Subsection 82AAS(2) defines an ``eligible person'':

``A person (in this subsection referred to as the `relevant person' ) is an eligible person in relation to a year of income for the purpose of the Subdivision unless-

  • (a) during the whole or a part of the year of income circumstances existed by reason of which it was reasonable to expect that superannuation benefits would be provided for the relevant person in the event of the retirement of the relevant person or for dependants of the relevant person in the event of the death of the relevant person (whether or not any condition other than the retirement or death of the relevant person would be required to be satisfied in order that those benefits be provided); and
  • (b) to the extent to which those benefits would be attributable to the year of income-
    • (i) the benefits would be wholly or partly attributable to contributions made to a superannuation fund in relation to the relevant person by a person other than the relevant person; or
    • (ii) the benefits would, in whole or in part, be paid out of moneys that would not represent-
      • (A) contributions made by the relevant person to a superannuation fund; or
      • (B) contributions made by the relevant person under a scheme for the payment of benefits upon retirement or death, being a scheme constituted by or under a law of the Commonwealth or of a State or Territory; or
      • (C) income or accretions arising from contributions referred to in sub-subparagraph (A) or (B); or
      • (D) income or accretions arising from contributions made to a superannuation fund in relation to the relevant person by a person other than the relevant person during an earlier year of income, where there is no reasonable likelihood that any such contributions will be made at any time after the beginning of the first-mentioned year of income.''

Subsection 82AAS(3) reads as follows:

``If:

  • (a) during a period, or a combination of periods, in a year of income, a person was engaged in particular eligible employment; and
  • (b) either:
    • (i) both:
      • (A) the person's assessable income, or the person's exempt income, of the year of income includes one or more amounts that were derived from that eligible employment; and
      • (B) the total of the amounts mentioned in sub-subparagraph (A) is less than 10% of the person's assessable income of the year of income; or
    • (ii) the person's assessable income, or the person's exempt income, of the year of income does not include any amount that was derived from that eligible employment;

a reference in subsection (2) to superannuation benefits does not include a


ATC 321

reference to superannuation benefits to the extent to which:
  • (c) they would be attributable to, or paid out of money representing:
    • (i) contributions made in relation to the person in connection with that eligible employment; or
    • (ii) income or accretions arising from such contributions; or
  • (d) they would otherwise be attributable to that eligible employment.''

Subsection 82AAS(1) defined ``eligible employment'' widely to include:

``(a) the holding of any office or appointment; or

(b) the performance of any functions or duties; or

(c) the engaging in of any work; or

(d) the doing of any acts or things;

that results in the person being treated as an employee for the purposes of the Superannuation Guarantee (Administration) Act 1992 (assuming that subsection 12(11) of that Act had not been enacted);''

The Superannuation Guarantee (Administration) Act 1992 in section 12 gives ``employee'' its ordinary meaning, along with some expanded definition.

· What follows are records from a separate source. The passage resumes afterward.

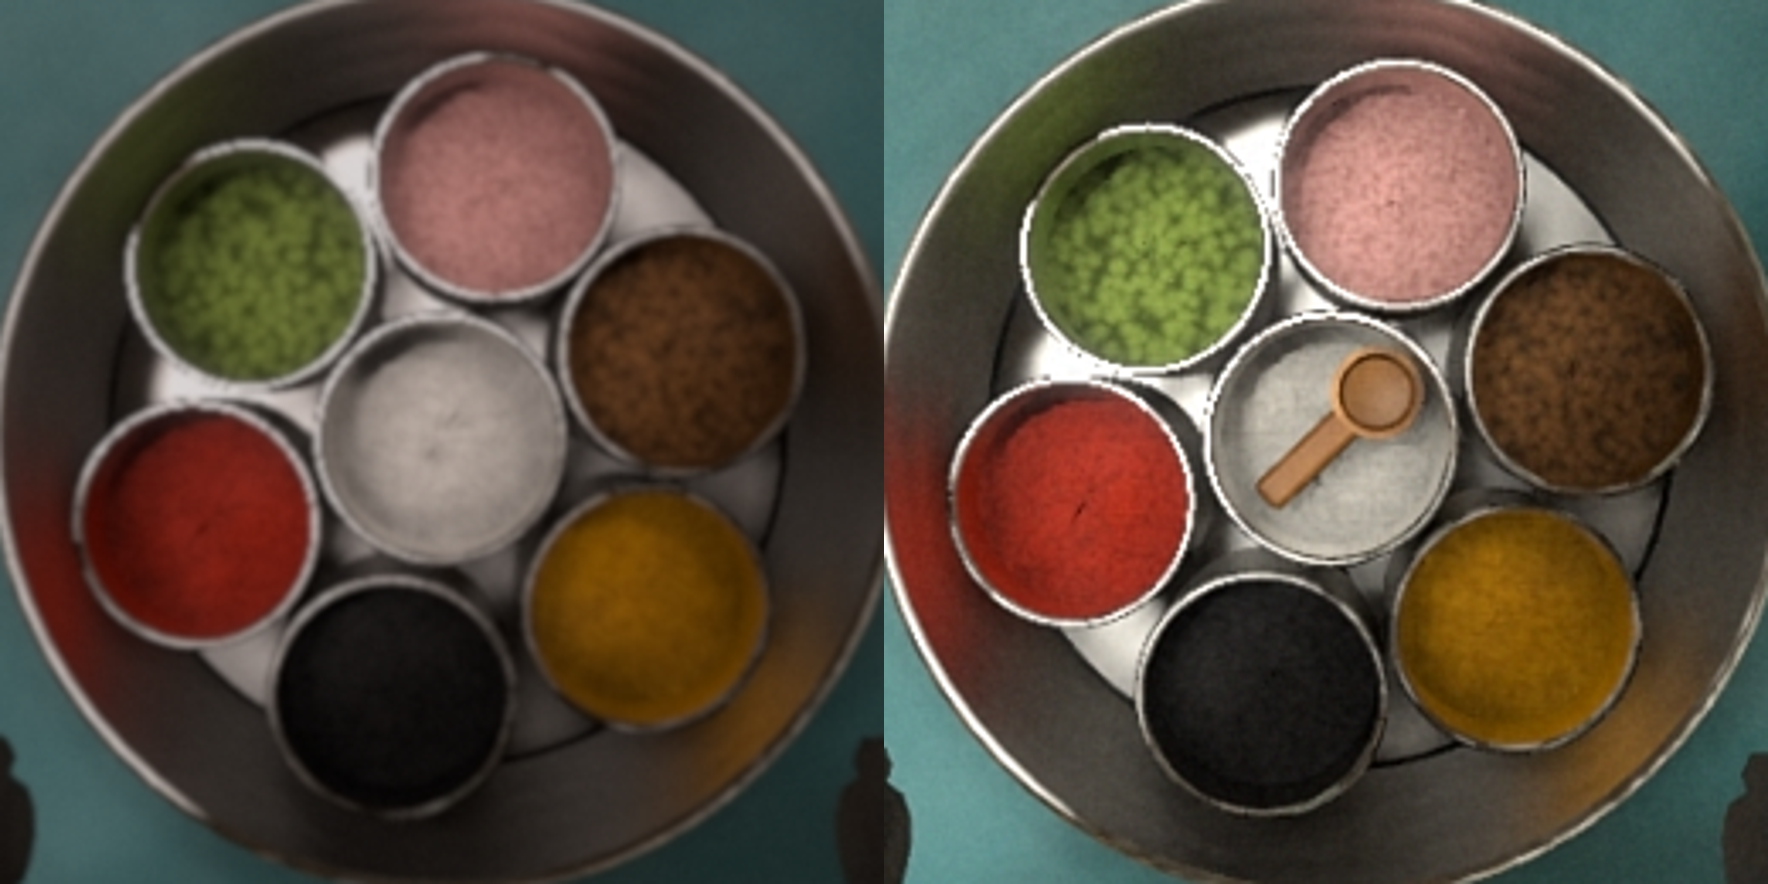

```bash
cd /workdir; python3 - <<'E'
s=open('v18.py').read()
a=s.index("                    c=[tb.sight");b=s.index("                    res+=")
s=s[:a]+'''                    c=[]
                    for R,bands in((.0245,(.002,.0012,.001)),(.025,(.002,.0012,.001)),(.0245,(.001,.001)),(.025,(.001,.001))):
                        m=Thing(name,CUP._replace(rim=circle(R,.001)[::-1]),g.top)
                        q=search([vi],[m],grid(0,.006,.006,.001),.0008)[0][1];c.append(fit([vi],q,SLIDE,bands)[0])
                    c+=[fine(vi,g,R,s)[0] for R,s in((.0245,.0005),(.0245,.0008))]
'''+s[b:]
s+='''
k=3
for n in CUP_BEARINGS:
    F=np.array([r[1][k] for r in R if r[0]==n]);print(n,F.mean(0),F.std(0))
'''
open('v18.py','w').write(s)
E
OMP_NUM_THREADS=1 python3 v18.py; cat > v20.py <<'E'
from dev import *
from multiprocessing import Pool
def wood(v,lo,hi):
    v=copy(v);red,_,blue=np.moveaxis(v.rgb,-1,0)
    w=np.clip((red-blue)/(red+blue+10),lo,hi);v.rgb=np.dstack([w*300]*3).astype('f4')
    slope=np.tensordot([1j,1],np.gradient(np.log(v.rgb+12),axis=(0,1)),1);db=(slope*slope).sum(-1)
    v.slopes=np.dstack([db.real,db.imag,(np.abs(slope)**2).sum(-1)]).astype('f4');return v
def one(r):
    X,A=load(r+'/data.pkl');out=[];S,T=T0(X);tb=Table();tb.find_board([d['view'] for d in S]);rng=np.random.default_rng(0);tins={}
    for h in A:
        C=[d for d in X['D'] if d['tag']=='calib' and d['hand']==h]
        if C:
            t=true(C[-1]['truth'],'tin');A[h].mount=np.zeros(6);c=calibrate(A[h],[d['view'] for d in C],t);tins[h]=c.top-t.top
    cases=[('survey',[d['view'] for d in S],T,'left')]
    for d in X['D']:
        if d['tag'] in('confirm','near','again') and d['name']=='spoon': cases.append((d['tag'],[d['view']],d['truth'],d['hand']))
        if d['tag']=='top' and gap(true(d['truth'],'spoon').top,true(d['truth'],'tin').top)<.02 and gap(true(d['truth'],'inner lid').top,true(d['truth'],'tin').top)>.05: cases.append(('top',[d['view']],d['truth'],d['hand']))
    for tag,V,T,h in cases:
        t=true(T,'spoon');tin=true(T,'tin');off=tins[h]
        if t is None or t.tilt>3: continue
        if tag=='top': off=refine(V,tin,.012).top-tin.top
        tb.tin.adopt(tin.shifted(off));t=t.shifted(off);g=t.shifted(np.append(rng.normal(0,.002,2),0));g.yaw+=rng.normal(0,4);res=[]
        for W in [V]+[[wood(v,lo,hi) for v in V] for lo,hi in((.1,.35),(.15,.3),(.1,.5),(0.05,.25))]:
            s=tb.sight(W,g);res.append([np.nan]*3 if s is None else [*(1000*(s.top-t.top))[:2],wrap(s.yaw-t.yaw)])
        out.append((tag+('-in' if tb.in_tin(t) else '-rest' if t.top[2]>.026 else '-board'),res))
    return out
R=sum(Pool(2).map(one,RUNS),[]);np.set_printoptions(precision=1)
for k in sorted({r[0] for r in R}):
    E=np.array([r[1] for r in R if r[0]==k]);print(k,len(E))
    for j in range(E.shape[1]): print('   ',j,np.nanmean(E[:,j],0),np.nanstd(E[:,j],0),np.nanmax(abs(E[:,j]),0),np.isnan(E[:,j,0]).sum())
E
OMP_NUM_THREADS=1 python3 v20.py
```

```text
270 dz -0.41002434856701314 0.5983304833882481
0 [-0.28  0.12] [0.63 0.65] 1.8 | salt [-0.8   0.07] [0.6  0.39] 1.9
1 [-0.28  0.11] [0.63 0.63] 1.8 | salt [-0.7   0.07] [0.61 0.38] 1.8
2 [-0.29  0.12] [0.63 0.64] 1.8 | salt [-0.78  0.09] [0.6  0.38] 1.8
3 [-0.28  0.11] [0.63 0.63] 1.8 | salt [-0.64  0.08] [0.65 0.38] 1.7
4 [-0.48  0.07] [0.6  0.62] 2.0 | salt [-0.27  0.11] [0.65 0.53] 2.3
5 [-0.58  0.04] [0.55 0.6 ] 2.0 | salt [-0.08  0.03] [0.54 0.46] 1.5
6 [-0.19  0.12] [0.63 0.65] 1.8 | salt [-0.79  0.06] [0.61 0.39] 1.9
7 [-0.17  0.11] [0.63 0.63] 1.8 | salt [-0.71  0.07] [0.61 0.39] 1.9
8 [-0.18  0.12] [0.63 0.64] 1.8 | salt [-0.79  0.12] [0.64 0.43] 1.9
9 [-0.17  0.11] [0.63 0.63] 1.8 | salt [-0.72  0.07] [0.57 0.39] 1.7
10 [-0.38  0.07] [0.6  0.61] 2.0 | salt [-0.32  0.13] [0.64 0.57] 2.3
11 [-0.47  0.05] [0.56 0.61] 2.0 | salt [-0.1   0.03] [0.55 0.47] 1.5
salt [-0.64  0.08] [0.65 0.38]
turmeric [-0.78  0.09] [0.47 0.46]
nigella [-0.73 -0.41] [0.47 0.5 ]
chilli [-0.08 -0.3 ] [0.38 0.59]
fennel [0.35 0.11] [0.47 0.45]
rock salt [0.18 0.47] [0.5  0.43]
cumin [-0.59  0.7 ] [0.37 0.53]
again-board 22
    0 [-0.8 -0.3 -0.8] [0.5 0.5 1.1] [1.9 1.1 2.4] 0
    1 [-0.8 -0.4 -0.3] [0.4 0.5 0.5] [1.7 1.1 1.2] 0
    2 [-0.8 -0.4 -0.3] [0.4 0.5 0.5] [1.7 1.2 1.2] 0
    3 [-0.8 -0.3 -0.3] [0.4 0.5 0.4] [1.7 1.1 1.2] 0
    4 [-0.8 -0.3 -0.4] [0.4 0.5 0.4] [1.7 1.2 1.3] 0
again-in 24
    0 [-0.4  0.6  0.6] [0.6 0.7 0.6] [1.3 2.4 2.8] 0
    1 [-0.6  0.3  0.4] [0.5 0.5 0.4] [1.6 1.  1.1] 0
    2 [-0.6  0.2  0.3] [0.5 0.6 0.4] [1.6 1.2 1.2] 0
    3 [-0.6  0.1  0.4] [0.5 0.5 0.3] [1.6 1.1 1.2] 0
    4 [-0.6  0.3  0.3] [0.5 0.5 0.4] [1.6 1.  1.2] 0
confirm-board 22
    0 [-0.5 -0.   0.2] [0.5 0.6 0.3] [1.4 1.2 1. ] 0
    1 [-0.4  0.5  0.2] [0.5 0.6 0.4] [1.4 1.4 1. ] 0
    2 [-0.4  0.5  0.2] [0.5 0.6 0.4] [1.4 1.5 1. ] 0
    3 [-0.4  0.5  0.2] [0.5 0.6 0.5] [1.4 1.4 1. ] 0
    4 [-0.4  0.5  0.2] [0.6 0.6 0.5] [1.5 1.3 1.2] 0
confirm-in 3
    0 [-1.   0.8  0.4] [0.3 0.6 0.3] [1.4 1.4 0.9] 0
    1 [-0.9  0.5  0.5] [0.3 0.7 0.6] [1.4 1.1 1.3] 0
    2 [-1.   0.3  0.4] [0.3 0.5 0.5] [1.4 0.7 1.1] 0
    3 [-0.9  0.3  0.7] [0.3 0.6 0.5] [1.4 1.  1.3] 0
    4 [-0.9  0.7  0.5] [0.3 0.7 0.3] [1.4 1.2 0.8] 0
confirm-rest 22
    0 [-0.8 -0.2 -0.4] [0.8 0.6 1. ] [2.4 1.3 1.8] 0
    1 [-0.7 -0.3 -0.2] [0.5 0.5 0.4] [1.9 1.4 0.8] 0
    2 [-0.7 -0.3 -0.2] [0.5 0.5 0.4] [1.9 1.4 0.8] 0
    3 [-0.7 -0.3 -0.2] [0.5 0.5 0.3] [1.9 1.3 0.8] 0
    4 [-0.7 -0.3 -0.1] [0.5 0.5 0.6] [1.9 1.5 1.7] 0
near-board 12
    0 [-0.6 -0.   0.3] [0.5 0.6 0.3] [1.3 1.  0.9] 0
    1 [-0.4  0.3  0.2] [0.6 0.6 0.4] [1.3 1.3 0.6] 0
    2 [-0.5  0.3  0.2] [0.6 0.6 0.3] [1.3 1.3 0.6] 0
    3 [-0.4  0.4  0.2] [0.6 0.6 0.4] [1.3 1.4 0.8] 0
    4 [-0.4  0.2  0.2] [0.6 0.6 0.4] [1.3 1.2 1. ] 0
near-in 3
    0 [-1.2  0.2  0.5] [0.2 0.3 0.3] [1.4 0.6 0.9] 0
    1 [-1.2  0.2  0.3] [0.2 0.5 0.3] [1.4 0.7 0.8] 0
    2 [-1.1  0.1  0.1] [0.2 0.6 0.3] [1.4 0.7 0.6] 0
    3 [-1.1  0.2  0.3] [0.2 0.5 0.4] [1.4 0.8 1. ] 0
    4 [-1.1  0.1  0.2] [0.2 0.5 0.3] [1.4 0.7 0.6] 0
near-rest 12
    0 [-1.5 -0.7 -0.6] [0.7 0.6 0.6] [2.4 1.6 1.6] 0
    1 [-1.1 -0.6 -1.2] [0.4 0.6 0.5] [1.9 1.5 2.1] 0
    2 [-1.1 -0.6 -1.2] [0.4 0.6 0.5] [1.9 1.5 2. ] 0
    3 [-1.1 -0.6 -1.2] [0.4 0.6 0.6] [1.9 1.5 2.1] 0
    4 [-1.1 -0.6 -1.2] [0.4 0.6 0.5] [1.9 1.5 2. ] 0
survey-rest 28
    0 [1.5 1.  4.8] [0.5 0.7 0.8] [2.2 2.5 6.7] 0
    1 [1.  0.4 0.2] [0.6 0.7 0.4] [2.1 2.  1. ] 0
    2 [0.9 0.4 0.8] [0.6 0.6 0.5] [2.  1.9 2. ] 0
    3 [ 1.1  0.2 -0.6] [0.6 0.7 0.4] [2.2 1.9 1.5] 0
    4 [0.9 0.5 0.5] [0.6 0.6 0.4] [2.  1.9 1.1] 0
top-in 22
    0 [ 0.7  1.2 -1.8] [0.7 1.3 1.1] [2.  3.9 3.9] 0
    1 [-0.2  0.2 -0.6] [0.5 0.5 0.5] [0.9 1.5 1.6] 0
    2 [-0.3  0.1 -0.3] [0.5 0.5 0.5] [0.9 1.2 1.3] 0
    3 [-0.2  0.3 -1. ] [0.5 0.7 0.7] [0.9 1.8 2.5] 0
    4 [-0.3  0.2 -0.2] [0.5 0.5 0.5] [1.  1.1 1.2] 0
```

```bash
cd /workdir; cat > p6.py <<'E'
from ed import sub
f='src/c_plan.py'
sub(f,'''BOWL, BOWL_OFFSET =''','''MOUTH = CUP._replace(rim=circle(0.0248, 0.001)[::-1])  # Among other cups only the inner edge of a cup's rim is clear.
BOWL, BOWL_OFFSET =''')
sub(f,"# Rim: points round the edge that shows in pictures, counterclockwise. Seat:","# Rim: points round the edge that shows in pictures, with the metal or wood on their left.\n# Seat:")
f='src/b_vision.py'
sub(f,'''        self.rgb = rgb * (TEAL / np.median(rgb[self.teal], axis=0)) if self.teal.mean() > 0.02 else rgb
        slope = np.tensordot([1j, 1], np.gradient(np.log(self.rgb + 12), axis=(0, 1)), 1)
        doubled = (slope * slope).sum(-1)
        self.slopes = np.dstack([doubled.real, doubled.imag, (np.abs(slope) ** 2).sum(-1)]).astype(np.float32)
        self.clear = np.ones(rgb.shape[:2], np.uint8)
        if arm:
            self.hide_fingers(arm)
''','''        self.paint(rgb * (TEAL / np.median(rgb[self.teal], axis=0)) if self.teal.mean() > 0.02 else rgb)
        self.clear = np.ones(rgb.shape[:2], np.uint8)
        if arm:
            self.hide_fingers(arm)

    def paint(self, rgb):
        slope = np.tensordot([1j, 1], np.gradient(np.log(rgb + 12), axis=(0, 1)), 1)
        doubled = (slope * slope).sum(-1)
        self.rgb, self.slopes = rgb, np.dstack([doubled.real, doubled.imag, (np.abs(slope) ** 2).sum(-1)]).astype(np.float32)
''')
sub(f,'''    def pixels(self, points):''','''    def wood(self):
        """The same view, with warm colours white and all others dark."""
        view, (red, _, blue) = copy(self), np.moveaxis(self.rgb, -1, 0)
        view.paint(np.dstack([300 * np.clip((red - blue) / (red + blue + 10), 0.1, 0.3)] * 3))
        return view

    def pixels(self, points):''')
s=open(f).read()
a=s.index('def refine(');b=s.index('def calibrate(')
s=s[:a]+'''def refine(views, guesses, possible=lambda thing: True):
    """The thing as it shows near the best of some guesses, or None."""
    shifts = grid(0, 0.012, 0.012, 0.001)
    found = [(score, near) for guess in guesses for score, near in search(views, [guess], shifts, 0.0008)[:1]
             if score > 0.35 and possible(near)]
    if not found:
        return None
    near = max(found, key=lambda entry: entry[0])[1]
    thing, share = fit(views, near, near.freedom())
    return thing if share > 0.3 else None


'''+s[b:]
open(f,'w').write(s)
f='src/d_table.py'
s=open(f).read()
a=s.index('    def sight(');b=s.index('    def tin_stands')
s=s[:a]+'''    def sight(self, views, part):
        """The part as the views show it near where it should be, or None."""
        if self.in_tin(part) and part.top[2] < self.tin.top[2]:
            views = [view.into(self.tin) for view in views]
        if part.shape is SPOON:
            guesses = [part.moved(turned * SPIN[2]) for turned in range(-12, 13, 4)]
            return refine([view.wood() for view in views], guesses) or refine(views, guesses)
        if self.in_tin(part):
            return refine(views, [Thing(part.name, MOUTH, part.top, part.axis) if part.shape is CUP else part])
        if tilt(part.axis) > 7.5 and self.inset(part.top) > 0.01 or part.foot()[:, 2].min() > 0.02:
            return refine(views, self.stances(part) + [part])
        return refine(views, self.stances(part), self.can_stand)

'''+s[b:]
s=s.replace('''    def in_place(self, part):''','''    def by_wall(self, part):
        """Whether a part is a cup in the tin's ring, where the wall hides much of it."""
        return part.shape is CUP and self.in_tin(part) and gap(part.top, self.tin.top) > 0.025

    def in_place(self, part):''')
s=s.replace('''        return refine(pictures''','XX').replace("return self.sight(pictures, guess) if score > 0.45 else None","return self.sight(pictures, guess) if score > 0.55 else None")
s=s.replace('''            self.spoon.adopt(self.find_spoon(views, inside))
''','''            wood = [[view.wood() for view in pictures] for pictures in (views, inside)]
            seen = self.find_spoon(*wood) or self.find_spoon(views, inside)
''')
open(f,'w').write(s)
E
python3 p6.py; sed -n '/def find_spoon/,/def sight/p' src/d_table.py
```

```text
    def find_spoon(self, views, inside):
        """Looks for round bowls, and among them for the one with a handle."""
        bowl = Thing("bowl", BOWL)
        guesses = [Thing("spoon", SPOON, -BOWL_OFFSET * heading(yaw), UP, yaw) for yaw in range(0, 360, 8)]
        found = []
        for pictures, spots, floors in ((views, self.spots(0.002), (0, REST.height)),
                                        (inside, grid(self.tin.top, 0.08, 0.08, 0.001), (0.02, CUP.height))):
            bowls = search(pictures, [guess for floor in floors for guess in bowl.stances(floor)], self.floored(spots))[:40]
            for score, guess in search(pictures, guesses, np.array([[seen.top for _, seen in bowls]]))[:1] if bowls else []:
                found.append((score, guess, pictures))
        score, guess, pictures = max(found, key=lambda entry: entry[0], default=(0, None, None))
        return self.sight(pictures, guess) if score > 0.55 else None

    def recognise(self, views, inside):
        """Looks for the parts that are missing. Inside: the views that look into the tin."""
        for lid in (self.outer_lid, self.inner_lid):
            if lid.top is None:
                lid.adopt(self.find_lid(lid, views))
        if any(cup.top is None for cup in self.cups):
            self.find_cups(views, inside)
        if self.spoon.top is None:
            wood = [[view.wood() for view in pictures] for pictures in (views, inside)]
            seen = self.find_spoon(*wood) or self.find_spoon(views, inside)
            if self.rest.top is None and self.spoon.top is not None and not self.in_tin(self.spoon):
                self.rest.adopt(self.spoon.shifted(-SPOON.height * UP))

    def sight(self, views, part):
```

3. Section 226G of the Act provides that where a taxpayer has a tax shortfall for a year which was caused, in full or in part, by the failure of the taxpayer or a registered tax agent to take reasonable care to comply with the provisions of the Act or the regulations, the taxpayer will be liable to pay a penalty of additional tax equal to 25% of the amount of the shortfall.

4. A ``tax shortfall'' is defined in section 222A of the Act as the amount by which the taxpayer's statement tax for the year at the time which it was at its lowest was less than the taxpayer's proper tax for the year. ``Statement tax'', also defined in section 222A as the tax that would have been payable by the taxpayer in respect of the year in question if the taxpayer had been assessed on the basis of taxation statements made by the taxpayer after allowing the credits claimed by the taxpayer.

5. At the hearing of this matter the applicant taxpayer was represented by a firm of accountants who act as the taxpayer's tax agents, and Mr Bland of counsel, instructed by the Australian Government Solicitor, appeared for the respondent Commissioner. The Tribunal had before it the documents filed pursuant to section 37 of the Administrative Appeals Tribunal Act 1975 (``the T-Documents''), as well as a number of other documents in clarification and expansion of the T- Documents. The applicant's tax agent, Mr David Issell of Legal and General and an officer of the Australian Taxation Office gave oral evidence before the Tribunal. The taxpayer was not called to give evidence.

6. For the year of income ended 30 June 1993 an income tax return was lodged on behalf of the taxpayer, by his tax agent, on 15 November 1993. That return (T5), lodged electronically lists a number of sources of income for the applicant, including income for which group certificates applied. Those sources of income are itemised at T5 as follows:

                                      $
           Services Ltd            23,768
           Industries Pty Ltd      37,210
           CI Pty Ltd              31,603
          

The same return claims as a deduction contributions made to the ``Family Superannuation Fund'' in the amount of $49,325.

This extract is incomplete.